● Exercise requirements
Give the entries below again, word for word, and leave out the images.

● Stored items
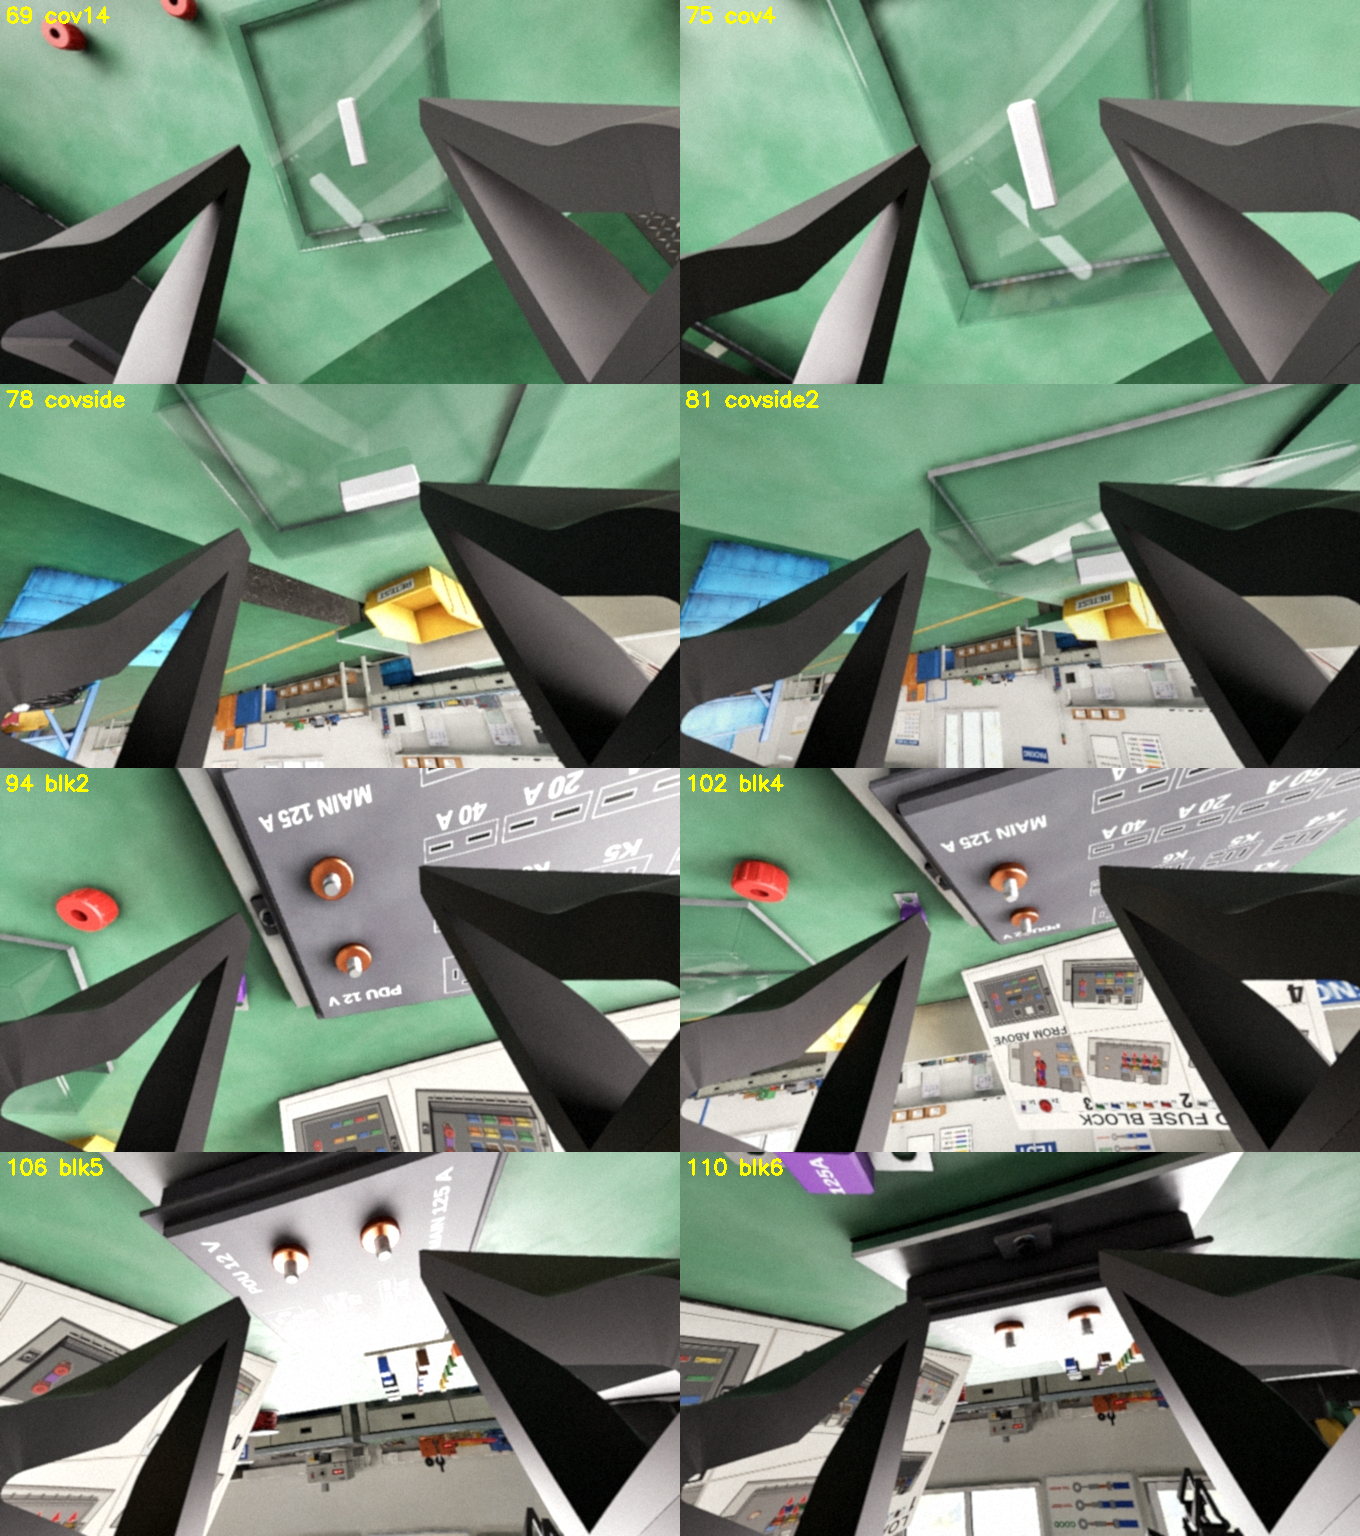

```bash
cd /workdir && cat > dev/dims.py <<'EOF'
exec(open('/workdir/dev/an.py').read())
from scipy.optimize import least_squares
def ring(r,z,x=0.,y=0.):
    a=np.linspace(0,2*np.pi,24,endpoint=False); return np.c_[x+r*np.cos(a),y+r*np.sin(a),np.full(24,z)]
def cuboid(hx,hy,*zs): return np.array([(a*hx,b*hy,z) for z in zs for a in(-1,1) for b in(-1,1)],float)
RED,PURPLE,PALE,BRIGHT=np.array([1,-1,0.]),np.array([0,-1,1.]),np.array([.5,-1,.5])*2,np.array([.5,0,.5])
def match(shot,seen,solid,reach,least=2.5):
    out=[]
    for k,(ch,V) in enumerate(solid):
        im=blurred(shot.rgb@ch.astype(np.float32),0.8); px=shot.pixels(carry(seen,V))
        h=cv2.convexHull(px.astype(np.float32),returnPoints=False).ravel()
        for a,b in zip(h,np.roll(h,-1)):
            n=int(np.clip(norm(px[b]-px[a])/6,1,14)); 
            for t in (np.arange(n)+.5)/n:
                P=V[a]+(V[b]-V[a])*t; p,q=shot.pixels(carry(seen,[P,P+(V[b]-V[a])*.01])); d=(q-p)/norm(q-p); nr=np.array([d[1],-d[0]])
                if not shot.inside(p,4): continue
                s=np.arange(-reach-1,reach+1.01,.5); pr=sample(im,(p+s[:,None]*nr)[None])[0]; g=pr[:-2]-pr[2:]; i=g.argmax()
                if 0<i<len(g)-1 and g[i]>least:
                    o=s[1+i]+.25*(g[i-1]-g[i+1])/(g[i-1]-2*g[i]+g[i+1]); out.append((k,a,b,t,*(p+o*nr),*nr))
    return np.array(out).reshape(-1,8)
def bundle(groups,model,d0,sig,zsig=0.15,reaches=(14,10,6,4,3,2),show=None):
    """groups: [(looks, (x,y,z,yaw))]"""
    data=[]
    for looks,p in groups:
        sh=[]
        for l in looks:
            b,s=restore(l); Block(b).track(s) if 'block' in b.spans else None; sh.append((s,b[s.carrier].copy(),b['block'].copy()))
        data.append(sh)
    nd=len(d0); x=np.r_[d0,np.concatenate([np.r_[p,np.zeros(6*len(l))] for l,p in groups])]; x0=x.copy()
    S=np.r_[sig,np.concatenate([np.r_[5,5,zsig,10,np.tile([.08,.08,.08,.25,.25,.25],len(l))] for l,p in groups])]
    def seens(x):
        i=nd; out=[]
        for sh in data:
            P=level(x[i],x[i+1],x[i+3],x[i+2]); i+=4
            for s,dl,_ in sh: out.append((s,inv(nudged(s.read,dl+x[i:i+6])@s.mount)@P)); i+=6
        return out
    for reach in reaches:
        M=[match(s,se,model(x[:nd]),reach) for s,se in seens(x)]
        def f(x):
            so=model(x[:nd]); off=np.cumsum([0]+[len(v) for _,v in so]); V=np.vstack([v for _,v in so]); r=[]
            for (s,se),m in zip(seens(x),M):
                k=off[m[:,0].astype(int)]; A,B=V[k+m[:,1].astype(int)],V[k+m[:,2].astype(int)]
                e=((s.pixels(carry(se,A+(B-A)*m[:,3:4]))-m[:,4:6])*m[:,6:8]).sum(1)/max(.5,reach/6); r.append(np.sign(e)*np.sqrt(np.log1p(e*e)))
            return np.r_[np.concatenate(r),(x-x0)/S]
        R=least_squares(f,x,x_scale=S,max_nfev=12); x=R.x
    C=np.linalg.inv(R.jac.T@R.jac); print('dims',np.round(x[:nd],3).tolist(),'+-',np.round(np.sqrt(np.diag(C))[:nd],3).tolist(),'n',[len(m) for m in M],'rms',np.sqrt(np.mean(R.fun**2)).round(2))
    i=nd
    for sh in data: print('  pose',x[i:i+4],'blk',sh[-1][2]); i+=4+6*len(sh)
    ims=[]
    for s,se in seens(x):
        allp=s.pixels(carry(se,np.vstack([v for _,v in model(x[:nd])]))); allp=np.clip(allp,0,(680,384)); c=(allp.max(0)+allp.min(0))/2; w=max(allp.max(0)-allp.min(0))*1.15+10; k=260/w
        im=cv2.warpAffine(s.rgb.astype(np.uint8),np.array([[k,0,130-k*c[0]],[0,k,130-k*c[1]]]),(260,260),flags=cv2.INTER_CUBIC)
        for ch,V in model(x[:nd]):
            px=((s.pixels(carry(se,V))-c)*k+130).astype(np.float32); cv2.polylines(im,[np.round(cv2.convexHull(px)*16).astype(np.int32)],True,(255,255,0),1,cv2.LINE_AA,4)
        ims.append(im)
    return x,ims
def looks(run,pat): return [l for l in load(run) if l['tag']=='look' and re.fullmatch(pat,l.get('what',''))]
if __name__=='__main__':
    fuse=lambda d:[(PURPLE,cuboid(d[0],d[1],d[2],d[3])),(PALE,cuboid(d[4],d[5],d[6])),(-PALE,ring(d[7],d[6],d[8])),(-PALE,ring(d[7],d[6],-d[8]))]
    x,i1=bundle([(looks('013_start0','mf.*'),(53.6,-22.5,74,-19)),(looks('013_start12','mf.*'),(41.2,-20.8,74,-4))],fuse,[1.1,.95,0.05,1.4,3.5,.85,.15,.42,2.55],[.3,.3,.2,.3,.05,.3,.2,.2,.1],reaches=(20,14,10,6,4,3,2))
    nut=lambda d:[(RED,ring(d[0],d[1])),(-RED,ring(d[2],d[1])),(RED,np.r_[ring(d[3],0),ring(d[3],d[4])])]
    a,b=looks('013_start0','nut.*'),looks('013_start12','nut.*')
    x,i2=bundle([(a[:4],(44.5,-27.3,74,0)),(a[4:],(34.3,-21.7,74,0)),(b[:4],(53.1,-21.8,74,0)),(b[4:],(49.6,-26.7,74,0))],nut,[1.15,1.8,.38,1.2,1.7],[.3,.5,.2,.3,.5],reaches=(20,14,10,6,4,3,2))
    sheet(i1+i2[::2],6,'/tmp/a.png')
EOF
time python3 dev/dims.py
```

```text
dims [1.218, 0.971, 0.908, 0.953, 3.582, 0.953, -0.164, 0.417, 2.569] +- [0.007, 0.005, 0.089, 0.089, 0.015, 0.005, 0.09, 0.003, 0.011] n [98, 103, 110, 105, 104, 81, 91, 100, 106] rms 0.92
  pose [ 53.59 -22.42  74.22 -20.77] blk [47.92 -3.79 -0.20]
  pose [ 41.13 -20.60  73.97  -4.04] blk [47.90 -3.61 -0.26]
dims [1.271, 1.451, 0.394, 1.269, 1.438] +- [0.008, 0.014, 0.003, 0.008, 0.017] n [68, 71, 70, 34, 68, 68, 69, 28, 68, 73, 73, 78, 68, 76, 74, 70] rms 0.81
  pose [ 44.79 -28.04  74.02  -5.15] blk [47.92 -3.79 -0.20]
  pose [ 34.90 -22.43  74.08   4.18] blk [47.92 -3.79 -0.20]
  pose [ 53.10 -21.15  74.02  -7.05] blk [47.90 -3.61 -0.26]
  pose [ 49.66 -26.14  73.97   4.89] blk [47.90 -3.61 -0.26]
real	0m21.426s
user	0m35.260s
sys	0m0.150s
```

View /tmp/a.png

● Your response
```bash
cd /workdir && cat > dev/dims.py <<'EOF'
exec(open('/workdir/dev/an.py').read())
from scipy.optimize import least_squares
def ring(r,z,x=0.,y=0.):
    a=np.linspace(0,2*np.pi,24,endpoint=False); return np.c_[x+r*np.cos(a),y+r*np.sin(a),np.full(24,z)]
def cuboid(hx,hy,*zs): return np.array([(a*hx,b*hy,z) for z in zs for a in(-1,1) for b in(-1,1)],float)
RED,PURPLE,PALE,BRIGHT=np.array([1,-1,0.]),np.array([0,-1,1.]),np.array([.5,-1,.5])*2,np.array([.5,0,.5])
def match(shot,seen,solid,reach,least=2.5):
    out=[]
    for k,(ch,V) in enumerate(solid):
        im=blurred(shot.rgb@ch.astype(np.float32),0.8); px=shot.pixels(carry(seen,V))
        h=cv2.convexHull(px.astype(np.float32),returnPoints=False).ravel()
        for a,b in zip(h,np.roll(h,-1)):
            n=int(np.clip(norm(px[b]-px[a])/6,1,14)); 
            for t in (np.arange(n)+.5)/n:
                P=V[a]+(V[b]-V[a])*t; p,q=shot.pixels(carry(seen,[P,P+(V[b]-V[a])*.01])); d=(q-p)/norm(q-p); nr=np.array([d[1],-d[0]])
                if not shot.inside(p,4): continue
                s=np.arange(-reach-1,reach+1.01,.5); pr=sample(im,(p+s[:,None]*nr)[None])[0]; g=pr[:-2]-pr[2:]; i=g.argmax()
                if 0<i<len(g)-1 and g[i]>least:
                    o=s[1+i]+.25*(g[i-1]-g[i+1])/(g[i-1]-2*g[i]+g[i+1]); out.append((k,a,b,t,*(p+o*nr),*nr))
    return np.array(out).reshape(-1,8)
def bundle(groups,model,d0,sig,zsig=0.15,reaches=(14,10,6,4,3,2),show=None):
    """groups: [(looks, (x,y,z,yaw))]"""
    data=[]
    for looks,p in groups:
        sh=[]
        for l in looks:
            b,s=restore(l); Block(b).track(s) if 'block' in b.spans else None; sh.append((s,b[s.carrier].copy(),b['block'].copy()))
        data.append(sh)
    nd=len(d0); x=np.r_[d0,np.concatenate([np.r_[p,np.zeros(6*len(l))] for l,p in groups])]; x0=x.copy()
    S=np.r_[sig,np.concatenate([np.r_[5,5,zsig,10,np.tile([.08,.08,.08,.25,.25,.25],len(l))] for l,p in groups])]
    def seens(x):
        i=nd; out=[]
        for sh in data:
            P=level(x[i],x[i+1],x[i+3],x[i+2]); i+=4
            for s,dl,_ in sh: out.append((s,inv(nudged(s.read,dl+x[i:i+6])@s.mount)@P)); i+=6
        return out
    for reach in reaches:
        M=[match(s,se,model(x[:nd]),reach) for s,se in seens(x)]
        def f(x):
            so=model(x[:nd]); off=np.cumsum([0]+[len(v) for _,v in so]); V=np.vstack([v for _,v in so]); r=[]
            for (s,se),m in zip(seens(x),M):
                k=off[m[:,0].astype(int)]; A,B=V[k+m[:,1].astype(int)],V[k+m[:,2].astype(int)]
                e=((s.pixels(carry(se,A+(B-A)*m[:,3:4]))-m[:,4:6])*m[:,6:8]).sum(1)/max(.5,reach/6); r.append(np.sign(e)*np.sqrt(np.log1p(e*e)))
            return np.r_[np.concatenate(r),(x-x0)/S]
        R=least_squares(f,x,x_scale=S,max_nfev=12); x=R.x
    C=np.linalg.inv(R.jac.T@R.jac); print('dims',np.round(x[:nd],3).tolist(),'+-',np.round(np.sqrt(np.diag(C))[:nd],3).tolist(),'n',[len(m) for m in M],'rms',np.sqrt(np.mean(R.fun**2)).round(2))
    i=nd
    for sh in data: print('  pose',x[i:i+4],'blk',sh[-1][2]); i+=4+6*len(sh)
    ims=[]
    for s,se in seens(x):
        allp=s.pixels(carry(se,np.vstack([v for _,v in model(x[:nd])]))); allp=np.clip(allp,0,(680,384)); c=(allp.max(0)+allp.min(0))/2; w=max(allp.max(0)-allp.min(0))*1.15+10; k=260/w
        im=cv2.warpAffine(s.rgb.astype(np.uint8),np.array([[k,0,130-k*c[0]],[0,k,130-k*c[1]]]),(260,260),flags=cv2.INTER_CUBIC)
        for ch,V in model(x[:nd]):
            px=((s.pixels(carry(se,V))-c)*k+130).astype(np.float32); cv2.polylines(im,[np.round(cv2.convexHull(px)*16).astype(np.int32)],True,(255,255,0),1,cv2.LINE_AA,4)
        ims.append(im)
    return x,ims
def looks(run,pat): return [l for l in load(run) if l['tag']=='look' and re.fullmatch(pat,l.get('what',''))]
if __name__=='__main__':
    fuse=lambda d:[(PURPLE,cuboid(d[0],d[1],d[2],d[3])),(PALE,cuboid(d[4],d[5],d[6])),(-PALE,ring(d[7],d[6],d[8])),(-PALE,ring(d[7],d[6],-d[8]))]
    x,i1=bundle([(looks('013_start0','mf.*'),(53.6,-22.5,74,-19)),(looks('013_start12','mf.*'),(41.2,-20.8,74,-4))],fuse,[1.1,.95,0.05,1.4,3.5,.85,.15,.42,2.55],[.3,.3,.2,.3,.05,.3,.2,.2,.1],reaches=(20,14,10,6,4,3,2))
    nut=lambda d:[(RED,ring(d[0],d[1])),(-RED,ring(d[2],d[1])),(RED,np.r_[ring(d[3],0),ring(d[3],d[4])])]
    a,b=looks('013_start0','nut.*'),looks('013_start12','nut.*')
    x,i2=bundle([(a[:4],(44.5,-27.3,74,0)),(a[4:],(34.3,-21.7,74,0)),(b[:4],(53.1,-21.8,74,0)),(b[4:],(49.6,-26.7,74,0))],nut,[1.15,1.8,.38,1.2,1.7],[.3,.5,.2,.3,.5],reaches=(20,14,10,6,4,3,2))
    sheet(i1+i2[::2],6,'/tmp/a.png')
EOF
time python3 dev/dims.py
```

```text
dims [1.218, 0.971, 0.908, 0.953, 3.582, 0.953, -0.164, 0.417, 2.569] +- [0.007, 0.005, 0.089, 0.089, 0.015, 0.005, 0.09, 0.003, 0.011] n [98, 103, 110, 105, 104, 81, 91, 100, 106] rms 0.92
  pose [ 53.59 -22.42  74.22 -20.77] blk [47.92 -3.79 -0.20]
  pose [ 41.13 -20.60  73.97  -4.04] blk [47.90 -3.61 -0.26]
dims [1.271, 1.451, 0.394, 1.269, 1.438] +- [0.008, 0.014, 0.003, 0.008, 0.017] n [68, 71, 70, 34, 68, 68, 69, 28, 68, 73, 73, 78, 68, 76, 74, 70] rms 0.81
  pose [ 44.79 -28.04  74.02  -5.15] blk [47.92 -3.79 -0.20]
  pose [ 34.90 -22.43  74.08   4.18] blk [47.92 -3.79 -0.20]
  pose [ 53.10 -21.15  74.02  -7.05] blk [47.90 -3.61 -0.26]
  pose [ 49.66 -26.14  73.97   4.89] blk [47.90 -3.61 -0.26]
real	0m21.426s
user	0m35.260s
sys	0m0.150s
```

View /tmp/a.png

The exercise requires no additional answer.